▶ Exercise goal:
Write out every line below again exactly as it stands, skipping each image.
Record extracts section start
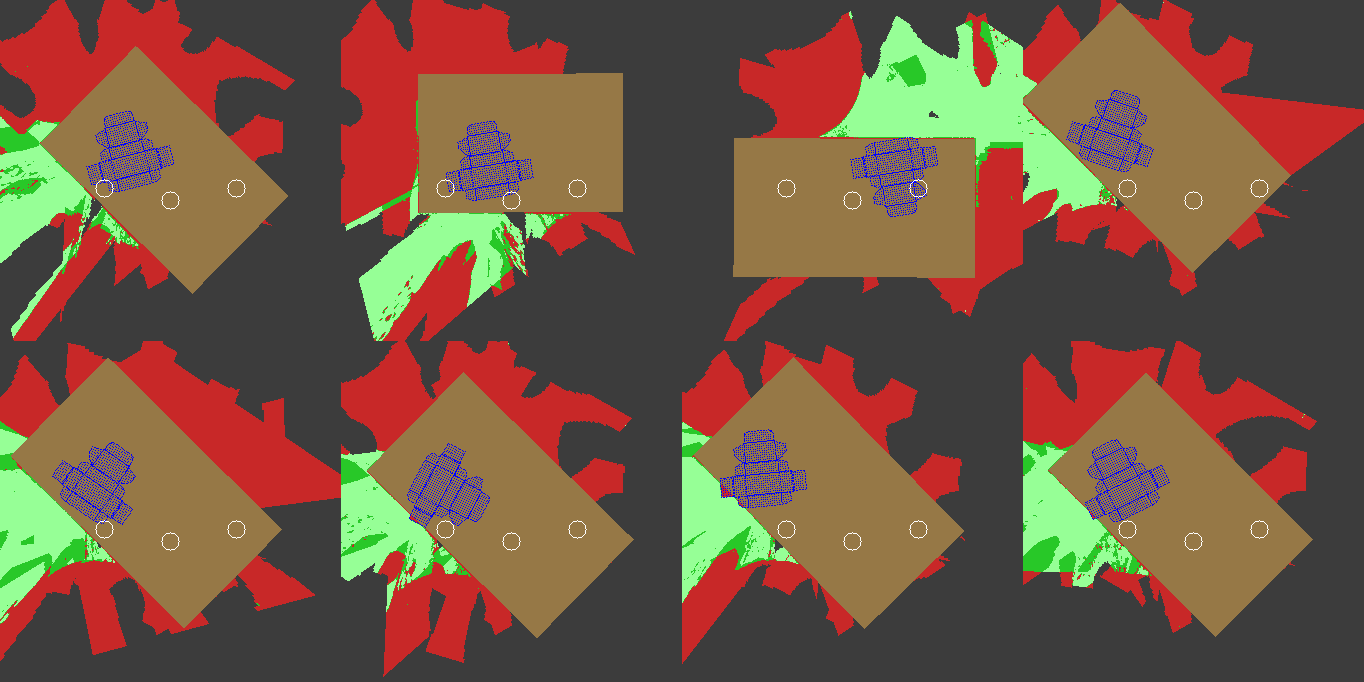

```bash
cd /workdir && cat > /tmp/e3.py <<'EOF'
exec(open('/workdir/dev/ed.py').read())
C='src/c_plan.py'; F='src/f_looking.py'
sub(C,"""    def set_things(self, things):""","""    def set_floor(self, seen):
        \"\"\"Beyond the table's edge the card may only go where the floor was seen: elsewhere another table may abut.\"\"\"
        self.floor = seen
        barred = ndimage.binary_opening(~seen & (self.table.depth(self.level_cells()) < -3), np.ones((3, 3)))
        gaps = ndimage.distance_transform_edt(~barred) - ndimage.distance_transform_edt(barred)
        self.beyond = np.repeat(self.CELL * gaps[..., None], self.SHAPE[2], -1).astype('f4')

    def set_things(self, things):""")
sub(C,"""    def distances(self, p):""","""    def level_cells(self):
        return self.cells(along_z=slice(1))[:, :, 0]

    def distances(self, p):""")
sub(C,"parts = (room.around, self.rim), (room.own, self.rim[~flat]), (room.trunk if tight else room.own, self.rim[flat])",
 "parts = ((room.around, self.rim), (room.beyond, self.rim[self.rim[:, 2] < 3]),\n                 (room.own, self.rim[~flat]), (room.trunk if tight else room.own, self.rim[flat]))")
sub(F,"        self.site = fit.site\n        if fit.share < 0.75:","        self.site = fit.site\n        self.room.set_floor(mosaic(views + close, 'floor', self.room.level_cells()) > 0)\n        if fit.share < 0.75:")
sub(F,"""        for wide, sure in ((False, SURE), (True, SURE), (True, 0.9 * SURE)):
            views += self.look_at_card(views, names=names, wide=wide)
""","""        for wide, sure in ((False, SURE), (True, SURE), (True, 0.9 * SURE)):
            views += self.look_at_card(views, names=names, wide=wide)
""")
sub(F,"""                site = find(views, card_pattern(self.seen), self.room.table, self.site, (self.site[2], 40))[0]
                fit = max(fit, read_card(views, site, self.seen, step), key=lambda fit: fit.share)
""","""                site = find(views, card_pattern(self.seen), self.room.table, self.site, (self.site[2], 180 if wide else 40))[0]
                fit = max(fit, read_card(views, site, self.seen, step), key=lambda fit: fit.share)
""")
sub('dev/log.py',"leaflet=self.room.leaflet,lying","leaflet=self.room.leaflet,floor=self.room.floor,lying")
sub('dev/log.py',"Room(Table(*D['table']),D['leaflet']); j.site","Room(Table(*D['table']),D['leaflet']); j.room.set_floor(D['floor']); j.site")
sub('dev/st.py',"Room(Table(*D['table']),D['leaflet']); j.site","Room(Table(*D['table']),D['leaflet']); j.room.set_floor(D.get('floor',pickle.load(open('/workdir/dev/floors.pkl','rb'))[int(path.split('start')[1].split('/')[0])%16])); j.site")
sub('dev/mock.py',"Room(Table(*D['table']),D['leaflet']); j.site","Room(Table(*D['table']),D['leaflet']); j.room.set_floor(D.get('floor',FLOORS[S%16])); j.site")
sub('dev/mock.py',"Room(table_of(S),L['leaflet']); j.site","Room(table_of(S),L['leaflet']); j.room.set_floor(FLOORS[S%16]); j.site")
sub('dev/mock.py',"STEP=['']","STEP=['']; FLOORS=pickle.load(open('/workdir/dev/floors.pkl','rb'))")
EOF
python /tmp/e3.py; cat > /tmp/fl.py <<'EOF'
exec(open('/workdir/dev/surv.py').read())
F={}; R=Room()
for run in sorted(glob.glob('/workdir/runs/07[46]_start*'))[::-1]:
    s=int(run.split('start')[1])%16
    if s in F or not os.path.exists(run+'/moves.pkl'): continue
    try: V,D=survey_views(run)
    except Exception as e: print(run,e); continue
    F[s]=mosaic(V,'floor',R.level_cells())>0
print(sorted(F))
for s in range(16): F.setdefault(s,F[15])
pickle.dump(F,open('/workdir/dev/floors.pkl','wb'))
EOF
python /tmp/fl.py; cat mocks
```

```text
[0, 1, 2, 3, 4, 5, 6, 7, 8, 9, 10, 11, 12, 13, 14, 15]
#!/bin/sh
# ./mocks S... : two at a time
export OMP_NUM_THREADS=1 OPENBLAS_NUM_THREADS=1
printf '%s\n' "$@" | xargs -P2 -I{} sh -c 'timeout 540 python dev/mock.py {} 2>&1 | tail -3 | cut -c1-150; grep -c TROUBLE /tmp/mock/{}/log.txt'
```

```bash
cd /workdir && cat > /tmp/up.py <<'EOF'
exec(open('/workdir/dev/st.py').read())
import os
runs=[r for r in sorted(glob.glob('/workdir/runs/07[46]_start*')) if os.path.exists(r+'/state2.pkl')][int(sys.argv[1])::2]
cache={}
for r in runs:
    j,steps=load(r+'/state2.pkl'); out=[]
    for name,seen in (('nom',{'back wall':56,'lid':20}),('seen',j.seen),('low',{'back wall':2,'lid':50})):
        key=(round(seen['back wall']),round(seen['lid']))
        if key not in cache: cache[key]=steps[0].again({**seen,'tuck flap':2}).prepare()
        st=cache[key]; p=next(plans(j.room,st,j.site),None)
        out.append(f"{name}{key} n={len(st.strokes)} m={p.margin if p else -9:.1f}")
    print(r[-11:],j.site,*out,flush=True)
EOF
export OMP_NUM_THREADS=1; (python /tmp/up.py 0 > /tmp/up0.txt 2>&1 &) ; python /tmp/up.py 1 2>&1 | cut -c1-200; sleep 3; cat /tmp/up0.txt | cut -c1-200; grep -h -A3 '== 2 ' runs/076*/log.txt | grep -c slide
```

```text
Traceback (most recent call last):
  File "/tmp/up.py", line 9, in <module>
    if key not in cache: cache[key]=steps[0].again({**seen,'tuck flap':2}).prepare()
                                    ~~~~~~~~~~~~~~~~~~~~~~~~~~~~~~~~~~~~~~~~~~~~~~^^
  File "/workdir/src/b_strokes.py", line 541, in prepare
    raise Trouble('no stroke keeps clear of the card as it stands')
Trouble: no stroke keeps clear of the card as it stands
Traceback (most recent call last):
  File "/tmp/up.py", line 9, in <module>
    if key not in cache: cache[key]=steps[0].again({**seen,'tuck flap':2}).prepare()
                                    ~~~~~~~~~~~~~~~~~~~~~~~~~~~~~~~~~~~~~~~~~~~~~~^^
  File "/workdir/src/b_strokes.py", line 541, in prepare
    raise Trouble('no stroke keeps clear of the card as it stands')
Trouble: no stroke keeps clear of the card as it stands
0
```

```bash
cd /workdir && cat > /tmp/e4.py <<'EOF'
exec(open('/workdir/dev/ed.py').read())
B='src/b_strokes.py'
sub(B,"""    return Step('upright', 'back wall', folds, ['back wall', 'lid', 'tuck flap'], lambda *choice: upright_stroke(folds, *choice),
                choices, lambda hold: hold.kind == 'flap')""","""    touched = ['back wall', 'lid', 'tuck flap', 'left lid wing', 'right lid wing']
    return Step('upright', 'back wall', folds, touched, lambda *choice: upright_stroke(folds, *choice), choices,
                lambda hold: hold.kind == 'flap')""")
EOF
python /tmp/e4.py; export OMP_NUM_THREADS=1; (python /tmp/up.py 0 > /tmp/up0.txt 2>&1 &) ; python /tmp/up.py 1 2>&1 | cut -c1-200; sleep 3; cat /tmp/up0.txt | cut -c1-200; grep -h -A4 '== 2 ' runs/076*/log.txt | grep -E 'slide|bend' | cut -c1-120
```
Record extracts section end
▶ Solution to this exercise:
```bash
cd /workdir && cat > /tmp/e3.py <<'EOF'
exec(open('/workdir/dev/ed.py').read())
C='src/c_plan.py'; F='src/f_looking.py'
sub(C,"""    def set_things(self, things):""","""    def set_floor(self, seen):
        \"\"\"Beyond the table's edge the card may only go where the floor was seen: elsewhere another table may abut.\"\"\"
        self.floor = seen
        barred = ndimage.binary_opening(~seen & (self.table.depth(self.level_cells()) < -3), np.ones((3, 3)))
        gaps = ndimage.distance_transform_edt(~barred) - ndimage.distance_transform_edt(barred)
        self.beyond = np.repeat(self.CELL * gaps[..., None], self.SHAPE[2], -1).astype('f4')

    def set_things(self, things):""")
sub(C,"""    def distances(self, p):""","""    def level_cells(self):
        return self.cells(along_z=slice(1))[:, :, 0]

    def distances(self, p):""")
sub(C,"parts = (room.around, self.rim), (room.own, self.rim[~flat]), (room.trunk if tight else room.own, self.rim[flat])",
 "parts = ((room.around, self.rim), (room.beyond, self.rim[self.rim[:, 2] < 3]),\n                 (room.own, self.rim[~flat]), (room.trunk if tight else room.own, self.rim[flat]))")
sub(F,"        self.site = fit.site\n        if fit.share < 0.75:","        self.site = fit.site\n        self.room.set_floor(mosaic(views + close, 'floor', self.room.level_cells()) > 0)\n        if fit.share < 0.75:")
sub(F,"""        for wide, sure in ((False, SURE), (True, SURE), (True, 0.9 * SURE)):
            views += self.look_at_card(views, names=names, wide=wide)
""","""        for wide, sure in ((False, SURE), (True, SURE), (True, 0.9 * SURE)):
            views += self.look_at_card(views, names=names, wide=wide)
""")
sub(F,"""                site = find(views, card_pattern(self.seen), self.room.table, self.site, (self.site[2], 40))[0]
                fit = max(fit, read_card(views, site, self.seen, step), key=lambda fit: fit.share)
""","""                site = find(views, card_pattern(self.seen), self.room.table, self.site, (self.site[2], 180 if wide else 40))[0]
                fit = max(fit, read_card(views, site, self.seen, step), key=lambda fit: fit.share)
""")
sub('dev/log.py',"leaflet=self.room.leaflet,lying","leaflet=self.room.leaflet,floor=self.room.floor,lying")
sub('dev/log.py',"Room(Table(*D['table']),D['leaflet']); j.site","Room(Table(*D['table']),D['leaflet']); j.room.set_floor(D['floor']); j.site")
sub('dev/st.py',"Room(Table(*D['table']),D['leaflet']); j.site","Room(Table(*D['table']),D['leaflet']); j.room.set_floor(D.get('floor',pickle.load(open('/workdir/dev/floors.pkl','rb'))[int(path.split('start')[1].split('/')[0])%16])); j.site")
sub('dev/mock.py',"Room(Table(*D['table']),D['leaflet']); j.site","Room(Table(*D['table']),D['leaflet']); j.room.set_floor(D.get('floor',FLOORS[S%16])); j.site")
sub('dev/mock.py',"Room(table_of(S),L['leaflet']); j.site","Room(table_of(S),L['leaflet']); j.room.set_floor(FLOORS[S%16]); j.site")
sub('dev/mock.py',"STEP=['']","STEP=['']; FLOORS=pickle.load(open('/workdir/dev/floors.pkl','rb'))")
EOF
python /tmp/e3.py; cat > /tmp/fl.py <<'EOF'
exec(open('/workdir/dev/surv.py').read())
F={}; R=Room()
for run in sorted(glob.glob('/workdir/runs/07[46]_start*'))[::-1]:
    s=int(run.split('start')[1])%16
    if s in F or not os.path.exists(run+'/moves.pkl'): continue
    try: V,D=survey_views(run)
    except Exception as e: print(run,e); continue
    F[s]=mosaic(V,'floor',R.level_cells())>0
print(sorted(F))
for s in range(16): F.setdefault(s,F[15])
pickle.dump(F,open('/workdir/dev/floors.pkl','wb'))
EOF
python /tmp/fl.py; cat mocks
```

```text
[0, 1, 2, 3, 4, 5, 6, 7, 8, 9, 10, 11, 12, 13, 14, 15]
#!/bin/sh
# ./mocks S... : two at a time
export OMP_NUM_THREADS=1 OPENBLAS_NUM_THREADS=1
printf '%s\n' "$@" | xargs -P2 -I{} sh -c 'timeout 540 python dev/mock.py {} 2>&1 | tail -3 | cut -c1-150; grep -c TROUBLE /tmp/mock/{}/log.txt'
```

```bash
cd /workdir && cat > /tmp/up.py <<'EOF'
exec(open('/workdir/dev/st.py').read())
import os
runs=[r for r in sorted(glob.glob('/workdir/runs/07[46]_start*')) if os.path.exists(r+'/state2.pkl')][int(sys.argv[1])::2]
cache={}
for r in runs:
    j,steps=load(r+'/state2.pkl'); out=[]
    for name,seen in (('nom',{'back wall':56,'lid':20}),('seen',j.seen),('low',{'back wall':2,'lid':50})):
        key=(round(seen['back wall']),round(seen['lid']))
        if key not in cache: cache[key]=steps[0].again({**seen,'tuck flap':2}).prepare()
        st=cache[key]; p=next(plans(j.room,st,j.site),None)
        out.append(f"{name}{key} n={len(st.strokes)} m={p.margin if p else -9:.1f}")
    print(r[-11:],j.site,*out,flush=True)
EOF
export OMP_NUM_THREADS=1; (python /tmp/up.py 0 > /tmp/up0.txt 2>&1 &) ; python /tmp/up.py 1 2>&1 | cut -c1-200; sleep 3; cat /tmp/up0.txt | cut -c1-200; grep -h -A3 '== 2 ' runs/076*/log.txt | grep -c slide
```

```text
Traceback (most recent call last):
  File "/tmp/up.py", line 9, in <module>
    if key not in cache: cache[key]=steps[0].again({**seen,'tuck flap':2}).prepare()
                                    ~~~~~~~~~~~~~~~~~~~~~~~~~~~~~~~~~~~~~~~~~~~~~~^^
  File "/workdir/src/b_strokes.py", line 541, in prepare
    raise Trouble('no stroke keeps clear of the card as it stands')
Trouble: no stroke keeps clear of the card as it stands
Traceback (most recent call last):
  File "/tmp/up.py", line 9, in <module>
    if key not in cache: cache[key]=steps[0].again({**seen,'tuck flap':2}).prepare()
                                    ~~~~~~~~~~~~~~~~~~~~~~~~~~~~~~~~~~~~~~~~~~~~~~^^
  File "/workdir/src/b_strokes.py", line 541, in prepare
    raise Trouble('no stroke keeps clear of the card as it stands')
Trouble: no stroke keeps clear of the card as it stands
0
```

```bash
cd /workdir && cat > /tmp/e4.py <<'EOF'
exec(open('/workdir/dev/ed.py').read())
B='src/b_strokes.py'
sub(B,"""    return Step('upright', 'back wall', folds, ['back wall', 'lid', 'tuck flap'], lambda *choice: upright_stroke(folds, *choice),
                choices, lambda hold: hold.kind == 'flap')""","""    touched = ['back wall', 'lid', 'tuck flap', 'left lid wing', 'right lid wing']
    return Step('upright', 'back wall', folds, touched, lambda *choice: upright_stroke(folds, *choice), choices,
                lambda hold: hold.kind == 'flap')""")
EOF
python /tmp/e4.py; export OMP_NUM_THREADS=1; (python /tmp/up.py 0 > /tmp/up0.txt 2>&1 &) ; python /tmp/up.py 1 2>&1 | cut -c1-200; sleep 3; cat /tmp/up0.txt | cut -c1-200; grep -h -A4 '== 2 ' runs/076*/log.txt | grep -E 'slide|bend' | cut -c1-120
```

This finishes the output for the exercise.